Race will be one of the factors considered by Telkom during its controversial restructuring process, the trade union Solidarity said on Monday (23 June).
Telkom announced earlier this month that it plans to cut 4,400 jobs through voluntary severance packages or voluntary early retirement packages.
It also confirmed that 3,400 employees will be transferred to outsourced companies.
Solidarity said in a statement on Monday that Telkom indicated in a section 189 notice to trade unions that employment equity will be one of the selection criteria during the restructuring process.
“If Telkom proceeds with this, it will mean that white employees will bear the brunt of the telecommunication giant’s retrenchment process,” it said.

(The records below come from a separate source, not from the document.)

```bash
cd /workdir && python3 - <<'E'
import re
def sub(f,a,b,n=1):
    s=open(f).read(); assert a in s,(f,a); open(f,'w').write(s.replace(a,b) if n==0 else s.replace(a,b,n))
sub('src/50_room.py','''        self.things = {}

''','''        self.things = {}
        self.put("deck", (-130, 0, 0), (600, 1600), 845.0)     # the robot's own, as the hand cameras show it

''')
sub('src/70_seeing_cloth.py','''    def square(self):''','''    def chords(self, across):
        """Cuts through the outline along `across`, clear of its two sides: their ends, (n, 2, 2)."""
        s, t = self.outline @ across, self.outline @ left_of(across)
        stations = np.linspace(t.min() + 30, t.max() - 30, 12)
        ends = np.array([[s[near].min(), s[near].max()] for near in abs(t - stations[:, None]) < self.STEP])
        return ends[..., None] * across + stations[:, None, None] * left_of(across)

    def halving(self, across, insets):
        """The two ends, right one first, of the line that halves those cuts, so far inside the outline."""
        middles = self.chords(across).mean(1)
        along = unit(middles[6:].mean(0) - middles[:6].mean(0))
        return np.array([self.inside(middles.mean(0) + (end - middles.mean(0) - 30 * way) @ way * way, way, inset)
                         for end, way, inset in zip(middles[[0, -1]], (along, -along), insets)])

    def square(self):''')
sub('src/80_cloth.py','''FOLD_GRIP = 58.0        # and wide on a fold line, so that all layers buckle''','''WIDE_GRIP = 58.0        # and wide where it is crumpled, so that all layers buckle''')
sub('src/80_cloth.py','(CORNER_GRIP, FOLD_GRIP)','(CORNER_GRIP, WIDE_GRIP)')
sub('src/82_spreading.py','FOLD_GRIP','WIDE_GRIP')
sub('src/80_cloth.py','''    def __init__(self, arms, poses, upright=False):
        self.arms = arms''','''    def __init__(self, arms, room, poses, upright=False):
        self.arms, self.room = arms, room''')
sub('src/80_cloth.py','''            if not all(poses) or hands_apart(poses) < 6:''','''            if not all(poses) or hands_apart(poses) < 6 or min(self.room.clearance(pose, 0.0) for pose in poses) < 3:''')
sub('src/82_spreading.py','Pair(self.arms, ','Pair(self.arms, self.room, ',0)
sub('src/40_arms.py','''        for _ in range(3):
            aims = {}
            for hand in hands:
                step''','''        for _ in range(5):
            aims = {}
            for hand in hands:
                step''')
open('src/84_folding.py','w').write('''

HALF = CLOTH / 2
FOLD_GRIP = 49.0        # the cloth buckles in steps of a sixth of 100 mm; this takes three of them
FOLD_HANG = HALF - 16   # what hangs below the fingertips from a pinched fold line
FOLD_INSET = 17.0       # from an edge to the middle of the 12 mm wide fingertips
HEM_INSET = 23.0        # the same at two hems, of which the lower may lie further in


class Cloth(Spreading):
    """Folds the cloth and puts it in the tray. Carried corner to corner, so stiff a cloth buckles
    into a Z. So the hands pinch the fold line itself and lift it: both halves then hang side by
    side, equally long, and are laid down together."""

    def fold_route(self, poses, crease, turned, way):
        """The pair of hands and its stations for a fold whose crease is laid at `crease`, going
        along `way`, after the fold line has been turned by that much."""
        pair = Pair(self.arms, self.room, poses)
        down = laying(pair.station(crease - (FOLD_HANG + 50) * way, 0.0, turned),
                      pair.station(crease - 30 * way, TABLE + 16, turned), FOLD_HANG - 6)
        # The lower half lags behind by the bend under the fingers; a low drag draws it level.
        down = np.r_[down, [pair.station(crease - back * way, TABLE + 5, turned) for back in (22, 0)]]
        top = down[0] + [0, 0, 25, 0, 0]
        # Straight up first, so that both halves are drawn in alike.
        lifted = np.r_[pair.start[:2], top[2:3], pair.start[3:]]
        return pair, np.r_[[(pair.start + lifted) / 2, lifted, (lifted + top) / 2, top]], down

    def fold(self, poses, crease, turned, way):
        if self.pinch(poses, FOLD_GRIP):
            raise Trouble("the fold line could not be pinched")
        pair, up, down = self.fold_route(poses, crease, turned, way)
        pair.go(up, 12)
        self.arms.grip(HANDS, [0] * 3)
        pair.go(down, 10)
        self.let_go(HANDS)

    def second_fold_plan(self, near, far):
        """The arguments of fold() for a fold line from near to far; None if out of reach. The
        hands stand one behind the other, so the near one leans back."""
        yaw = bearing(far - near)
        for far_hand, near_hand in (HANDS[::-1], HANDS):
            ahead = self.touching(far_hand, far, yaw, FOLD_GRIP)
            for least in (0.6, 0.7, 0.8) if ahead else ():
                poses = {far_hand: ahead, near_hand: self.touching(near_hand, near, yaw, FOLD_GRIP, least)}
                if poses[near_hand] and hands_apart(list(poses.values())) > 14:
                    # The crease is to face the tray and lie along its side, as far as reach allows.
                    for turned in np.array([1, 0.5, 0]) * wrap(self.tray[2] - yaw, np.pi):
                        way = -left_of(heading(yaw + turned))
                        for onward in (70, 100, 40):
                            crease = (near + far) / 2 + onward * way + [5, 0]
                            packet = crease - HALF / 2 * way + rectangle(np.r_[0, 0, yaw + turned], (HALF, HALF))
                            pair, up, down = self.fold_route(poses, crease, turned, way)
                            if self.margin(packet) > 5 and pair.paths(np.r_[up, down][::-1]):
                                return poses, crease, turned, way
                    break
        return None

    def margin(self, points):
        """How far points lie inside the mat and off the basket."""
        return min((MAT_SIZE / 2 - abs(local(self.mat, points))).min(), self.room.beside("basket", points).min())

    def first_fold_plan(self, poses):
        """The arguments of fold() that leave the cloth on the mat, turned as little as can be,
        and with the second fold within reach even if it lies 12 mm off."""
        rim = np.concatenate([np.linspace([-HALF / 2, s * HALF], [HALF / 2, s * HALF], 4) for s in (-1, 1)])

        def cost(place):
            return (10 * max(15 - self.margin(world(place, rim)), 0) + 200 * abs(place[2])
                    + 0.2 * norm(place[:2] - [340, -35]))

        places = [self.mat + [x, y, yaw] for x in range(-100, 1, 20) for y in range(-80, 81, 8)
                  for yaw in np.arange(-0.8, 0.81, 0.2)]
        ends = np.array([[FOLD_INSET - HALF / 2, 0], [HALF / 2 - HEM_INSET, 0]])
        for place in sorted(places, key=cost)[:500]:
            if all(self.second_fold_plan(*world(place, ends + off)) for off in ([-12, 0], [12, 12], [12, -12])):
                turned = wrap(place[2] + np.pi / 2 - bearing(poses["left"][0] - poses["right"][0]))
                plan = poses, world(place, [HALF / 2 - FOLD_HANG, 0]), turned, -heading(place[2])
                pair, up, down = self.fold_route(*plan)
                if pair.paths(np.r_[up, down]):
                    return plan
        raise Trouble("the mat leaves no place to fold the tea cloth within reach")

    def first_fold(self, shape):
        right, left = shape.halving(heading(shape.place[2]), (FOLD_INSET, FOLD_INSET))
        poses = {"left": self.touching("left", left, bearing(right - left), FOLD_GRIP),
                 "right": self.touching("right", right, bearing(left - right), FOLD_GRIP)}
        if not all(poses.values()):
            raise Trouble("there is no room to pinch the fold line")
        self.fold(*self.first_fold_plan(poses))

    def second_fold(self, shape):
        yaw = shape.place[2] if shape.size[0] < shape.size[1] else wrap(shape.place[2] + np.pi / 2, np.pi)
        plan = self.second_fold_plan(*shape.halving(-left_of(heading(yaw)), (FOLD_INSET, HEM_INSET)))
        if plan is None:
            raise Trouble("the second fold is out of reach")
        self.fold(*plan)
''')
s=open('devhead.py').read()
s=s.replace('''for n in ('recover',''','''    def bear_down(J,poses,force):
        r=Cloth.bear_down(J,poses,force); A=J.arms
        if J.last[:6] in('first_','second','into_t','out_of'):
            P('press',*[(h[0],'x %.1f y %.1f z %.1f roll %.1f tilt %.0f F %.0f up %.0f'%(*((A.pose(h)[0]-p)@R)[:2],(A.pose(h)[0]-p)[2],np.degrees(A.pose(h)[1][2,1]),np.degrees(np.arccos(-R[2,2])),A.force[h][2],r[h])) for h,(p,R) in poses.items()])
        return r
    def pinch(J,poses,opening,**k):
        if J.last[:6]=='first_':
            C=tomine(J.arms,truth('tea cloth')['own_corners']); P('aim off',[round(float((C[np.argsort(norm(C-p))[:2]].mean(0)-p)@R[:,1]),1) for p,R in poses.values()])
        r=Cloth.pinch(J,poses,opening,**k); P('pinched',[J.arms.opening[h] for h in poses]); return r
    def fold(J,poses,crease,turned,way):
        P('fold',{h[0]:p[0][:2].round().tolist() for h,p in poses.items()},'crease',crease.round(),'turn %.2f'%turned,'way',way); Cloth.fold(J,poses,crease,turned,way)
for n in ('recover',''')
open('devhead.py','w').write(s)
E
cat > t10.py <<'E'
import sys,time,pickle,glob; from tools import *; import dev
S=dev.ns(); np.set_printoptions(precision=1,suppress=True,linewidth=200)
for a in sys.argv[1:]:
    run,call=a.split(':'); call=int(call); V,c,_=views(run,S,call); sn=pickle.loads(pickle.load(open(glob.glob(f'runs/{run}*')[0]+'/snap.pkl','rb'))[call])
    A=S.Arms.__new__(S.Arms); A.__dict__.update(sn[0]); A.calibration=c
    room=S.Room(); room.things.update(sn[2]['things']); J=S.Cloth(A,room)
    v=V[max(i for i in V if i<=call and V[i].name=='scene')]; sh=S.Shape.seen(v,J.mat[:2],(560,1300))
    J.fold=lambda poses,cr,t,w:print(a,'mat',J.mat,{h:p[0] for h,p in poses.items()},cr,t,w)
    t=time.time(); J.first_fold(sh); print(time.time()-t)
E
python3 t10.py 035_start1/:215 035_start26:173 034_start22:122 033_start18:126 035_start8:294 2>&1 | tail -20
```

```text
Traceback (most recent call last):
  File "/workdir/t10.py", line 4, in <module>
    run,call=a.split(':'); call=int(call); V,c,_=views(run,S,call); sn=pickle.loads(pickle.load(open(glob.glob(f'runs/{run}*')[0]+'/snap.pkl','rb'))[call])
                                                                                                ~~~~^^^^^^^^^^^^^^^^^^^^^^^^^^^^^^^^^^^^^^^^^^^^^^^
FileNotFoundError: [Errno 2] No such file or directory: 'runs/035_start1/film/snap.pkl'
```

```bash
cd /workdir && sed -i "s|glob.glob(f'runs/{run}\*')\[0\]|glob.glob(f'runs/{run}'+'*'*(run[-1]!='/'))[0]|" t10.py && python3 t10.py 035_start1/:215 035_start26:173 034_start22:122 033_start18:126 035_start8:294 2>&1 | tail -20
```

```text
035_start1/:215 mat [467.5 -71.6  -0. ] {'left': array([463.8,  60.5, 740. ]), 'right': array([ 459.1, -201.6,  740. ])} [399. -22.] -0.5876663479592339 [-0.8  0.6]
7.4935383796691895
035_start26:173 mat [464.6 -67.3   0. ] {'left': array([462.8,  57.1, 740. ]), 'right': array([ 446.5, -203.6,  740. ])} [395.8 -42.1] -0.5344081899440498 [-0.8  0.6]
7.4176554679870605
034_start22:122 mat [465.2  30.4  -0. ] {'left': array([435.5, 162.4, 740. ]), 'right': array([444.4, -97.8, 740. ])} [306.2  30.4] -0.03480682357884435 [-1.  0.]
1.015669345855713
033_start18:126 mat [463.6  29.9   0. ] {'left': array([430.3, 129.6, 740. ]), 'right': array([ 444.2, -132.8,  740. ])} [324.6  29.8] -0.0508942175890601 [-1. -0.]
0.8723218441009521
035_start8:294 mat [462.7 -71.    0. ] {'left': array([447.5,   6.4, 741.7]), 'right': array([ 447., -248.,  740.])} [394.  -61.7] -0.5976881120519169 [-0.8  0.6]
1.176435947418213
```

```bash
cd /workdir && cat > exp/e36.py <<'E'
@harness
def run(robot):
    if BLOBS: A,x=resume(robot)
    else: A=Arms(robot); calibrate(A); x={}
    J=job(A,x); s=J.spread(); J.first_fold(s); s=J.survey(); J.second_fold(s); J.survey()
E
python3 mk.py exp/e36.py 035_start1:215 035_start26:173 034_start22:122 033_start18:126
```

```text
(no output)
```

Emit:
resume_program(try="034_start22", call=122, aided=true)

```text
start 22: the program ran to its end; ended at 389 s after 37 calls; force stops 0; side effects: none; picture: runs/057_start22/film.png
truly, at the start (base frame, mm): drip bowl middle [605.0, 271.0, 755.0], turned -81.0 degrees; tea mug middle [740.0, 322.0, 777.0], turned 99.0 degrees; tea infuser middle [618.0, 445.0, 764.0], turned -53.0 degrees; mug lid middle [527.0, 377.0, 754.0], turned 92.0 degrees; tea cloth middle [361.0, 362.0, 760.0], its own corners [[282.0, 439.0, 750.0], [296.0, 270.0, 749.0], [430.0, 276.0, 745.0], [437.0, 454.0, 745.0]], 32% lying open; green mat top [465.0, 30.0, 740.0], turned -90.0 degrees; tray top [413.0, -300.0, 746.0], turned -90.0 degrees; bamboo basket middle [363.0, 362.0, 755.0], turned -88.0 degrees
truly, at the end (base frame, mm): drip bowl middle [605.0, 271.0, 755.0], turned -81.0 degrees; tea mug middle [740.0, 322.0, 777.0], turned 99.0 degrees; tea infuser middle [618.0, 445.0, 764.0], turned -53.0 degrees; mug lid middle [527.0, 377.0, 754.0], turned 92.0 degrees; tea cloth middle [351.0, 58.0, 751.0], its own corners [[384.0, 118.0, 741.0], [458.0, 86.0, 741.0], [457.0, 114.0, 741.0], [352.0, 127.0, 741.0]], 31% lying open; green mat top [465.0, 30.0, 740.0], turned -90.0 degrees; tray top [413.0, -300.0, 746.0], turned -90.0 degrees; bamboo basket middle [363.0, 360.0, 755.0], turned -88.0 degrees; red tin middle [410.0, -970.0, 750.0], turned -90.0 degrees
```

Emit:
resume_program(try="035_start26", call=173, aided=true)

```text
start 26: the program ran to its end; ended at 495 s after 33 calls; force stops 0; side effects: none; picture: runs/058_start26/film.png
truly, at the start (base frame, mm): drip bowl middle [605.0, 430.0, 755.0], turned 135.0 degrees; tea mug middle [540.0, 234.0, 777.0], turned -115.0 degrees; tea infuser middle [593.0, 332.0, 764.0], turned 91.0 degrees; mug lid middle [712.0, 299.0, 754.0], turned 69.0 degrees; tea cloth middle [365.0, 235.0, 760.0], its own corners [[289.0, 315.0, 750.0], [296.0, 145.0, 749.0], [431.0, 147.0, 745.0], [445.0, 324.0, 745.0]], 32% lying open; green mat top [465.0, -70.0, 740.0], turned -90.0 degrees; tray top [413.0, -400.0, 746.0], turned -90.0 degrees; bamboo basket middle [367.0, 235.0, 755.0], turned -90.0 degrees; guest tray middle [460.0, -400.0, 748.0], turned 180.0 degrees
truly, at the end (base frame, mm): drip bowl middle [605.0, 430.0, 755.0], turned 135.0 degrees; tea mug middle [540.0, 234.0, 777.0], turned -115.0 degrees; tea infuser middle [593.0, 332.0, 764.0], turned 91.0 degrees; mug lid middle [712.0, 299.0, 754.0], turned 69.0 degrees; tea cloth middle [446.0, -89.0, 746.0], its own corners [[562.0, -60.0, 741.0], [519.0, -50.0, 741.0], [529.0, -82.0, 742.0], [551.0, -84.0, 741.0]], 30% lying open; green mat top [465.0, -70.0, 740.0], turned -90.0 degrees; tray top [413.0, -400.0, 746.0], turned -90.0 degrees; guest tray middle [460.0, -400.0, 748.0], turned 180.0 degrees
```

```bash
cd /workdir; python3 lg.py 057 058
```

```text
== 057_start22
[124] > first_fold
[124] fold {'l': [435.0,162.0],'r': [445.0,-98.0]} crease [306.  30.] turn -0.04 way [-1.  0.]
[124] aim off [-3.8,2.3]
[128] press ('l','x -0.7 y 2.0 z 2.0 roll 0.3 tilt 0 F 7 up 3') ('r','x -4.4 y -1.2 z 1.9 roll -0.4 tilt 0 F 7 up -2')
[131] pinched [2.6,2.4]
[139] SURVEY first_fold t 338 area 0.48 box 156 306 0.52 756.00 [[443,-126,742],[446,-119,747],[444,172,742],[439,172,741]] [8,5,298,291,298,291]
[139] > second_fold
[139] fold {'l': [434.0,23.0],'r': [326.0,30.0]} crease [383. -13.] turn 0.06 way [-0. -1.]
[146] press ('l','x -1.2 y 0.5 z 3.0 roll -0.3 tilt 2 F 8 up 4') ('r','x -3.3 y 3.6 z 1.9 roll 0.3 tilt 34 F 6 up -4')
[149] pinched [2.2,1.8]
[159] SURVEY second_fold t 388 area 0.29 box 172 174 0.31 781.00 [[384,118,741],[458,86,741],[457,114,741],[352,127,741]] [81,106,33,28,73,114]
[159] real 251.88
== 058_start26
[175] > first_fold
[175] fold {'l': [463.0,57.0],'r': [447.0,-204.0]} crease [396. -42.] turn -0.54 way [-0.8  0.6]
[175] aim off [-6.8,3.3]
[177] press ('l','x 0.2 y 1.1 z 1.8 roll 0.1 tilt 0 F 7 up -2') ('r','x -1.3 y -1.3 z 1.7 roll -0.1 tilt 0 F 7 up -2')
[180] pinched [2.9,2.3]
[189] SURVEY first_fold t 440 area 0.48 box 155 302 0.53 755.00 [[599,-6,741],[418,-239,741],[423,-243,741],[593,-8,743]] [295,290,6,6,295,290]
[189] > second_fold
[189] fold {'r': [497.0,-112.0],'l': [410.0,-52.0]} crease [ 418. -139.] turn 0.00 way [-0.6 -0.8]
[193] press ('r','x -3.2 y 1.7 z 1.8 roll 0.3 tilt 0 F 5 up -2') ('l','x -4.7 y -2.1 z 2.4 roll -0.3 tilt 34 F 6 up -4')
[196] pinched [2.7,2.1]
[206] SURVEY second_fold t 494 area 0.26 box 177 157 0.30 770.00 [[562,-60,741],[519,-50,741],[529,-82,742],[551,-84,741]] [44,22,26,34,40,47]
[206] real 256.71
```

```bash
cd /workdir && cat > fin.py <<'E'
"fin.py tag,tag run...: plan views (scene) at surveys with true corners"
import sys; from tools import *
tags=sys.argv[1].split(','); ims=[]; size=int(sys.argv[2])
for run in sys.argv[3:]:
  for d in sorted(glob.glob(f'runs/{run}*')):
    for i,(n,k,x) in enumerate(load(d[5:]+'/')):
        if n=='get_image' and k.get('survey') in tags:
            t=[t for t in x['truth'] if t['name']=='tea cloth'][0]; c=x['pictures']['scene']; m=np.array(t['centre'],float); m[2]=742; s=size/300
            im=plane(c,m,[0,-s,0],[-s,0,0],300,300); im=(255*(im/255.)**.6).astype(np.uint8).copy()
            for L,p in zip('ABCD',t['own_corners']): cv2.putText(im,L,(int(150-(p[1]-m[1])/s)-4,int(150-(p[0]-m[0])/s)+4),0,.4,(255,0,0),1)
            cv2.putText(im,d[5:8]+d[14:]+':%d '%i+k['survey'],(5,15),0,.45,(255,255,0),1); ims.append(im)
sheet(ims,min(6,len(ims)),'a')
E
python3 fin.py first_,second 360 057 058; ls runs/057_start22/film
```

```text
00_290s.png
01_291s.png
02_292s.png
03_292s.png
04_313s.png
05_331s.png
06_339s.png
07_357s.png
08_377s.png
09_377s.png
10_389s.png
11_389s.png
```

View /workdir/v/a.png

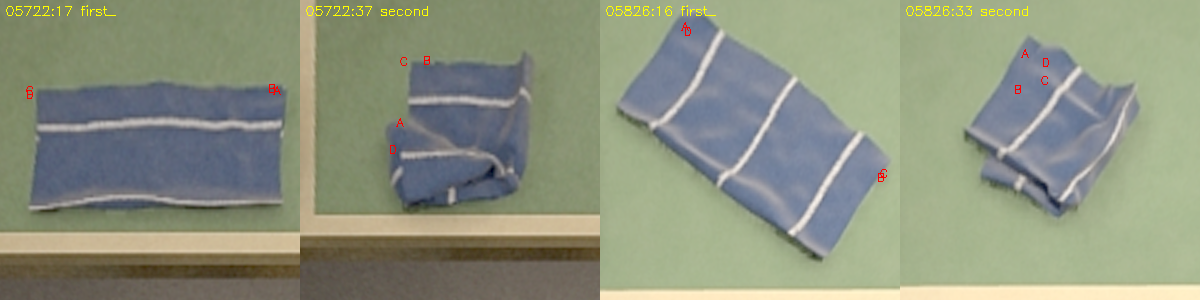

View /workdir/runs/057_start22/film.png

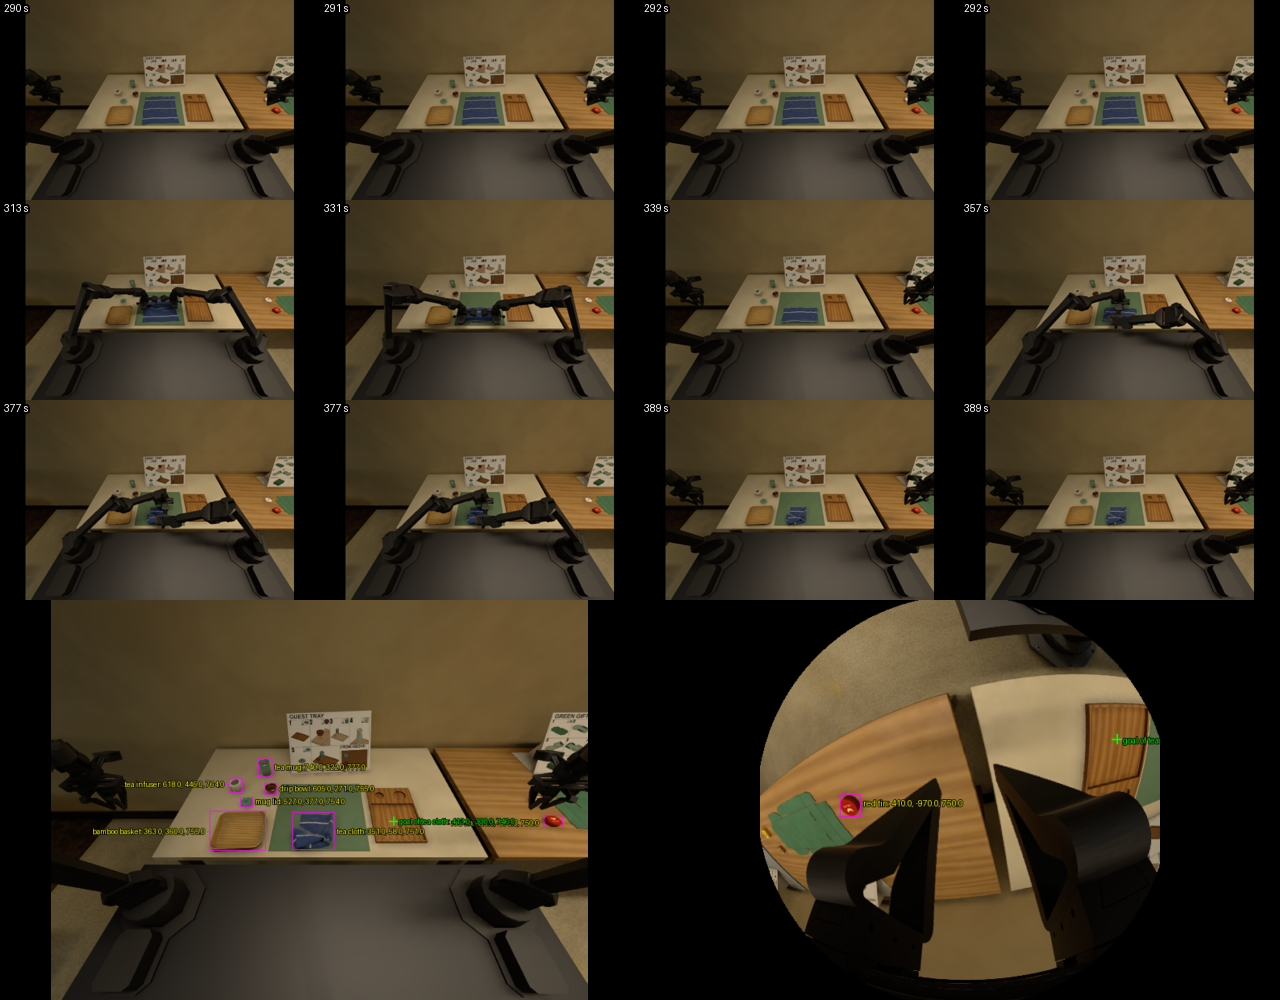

Solidarity said it warned Telkom in a letter to withdraw the section 189 notice. “We believe that the application of affirmative action targets as selection criteria during retrenchment processes is contrary to the Employment Equity Act. Based on this, we requested Telkom to withdraw the notice,” said spokesperson, Marius Croucamp.
Telkom had wanted to use employment equity as selection criteria during a restructuring process in 2014, the union said, noting that the listed operator eventually backed down from the process.
Solidarity, along with two other trade unions, declared a dispute with Telkom on Friday, accusing the telco of failing to properly consult with trade unions and employees in accordance with its own restructuring forum.
“We believe the section 189 notice is premature and that Telkom should first provide for dispute resolution before the process can continue. In addition, the use of race as a selection criteria is not in the best interests of the company and it also contravenes the principles of Telkom’s restructuring forum,” Croucamp said.
Croucamp said it was worrying that Telkom wanted to enforce such a comprehensive process that would irrevocably change the lives of thousands of people without sufficient consultation.
“Our members do not have enough information to be able to take the necessary decisions. This process simply has to be halted until proper consultations with trade unions have taken place and all the information have been made available,” he said.
The trade union has threatened possible further legal action against Telkom if the company does not take heed of it’s objections.
Telkom is 39.76% owned by government, while the Public Investment Corporation (PIC) has a 13.25% stake in the company.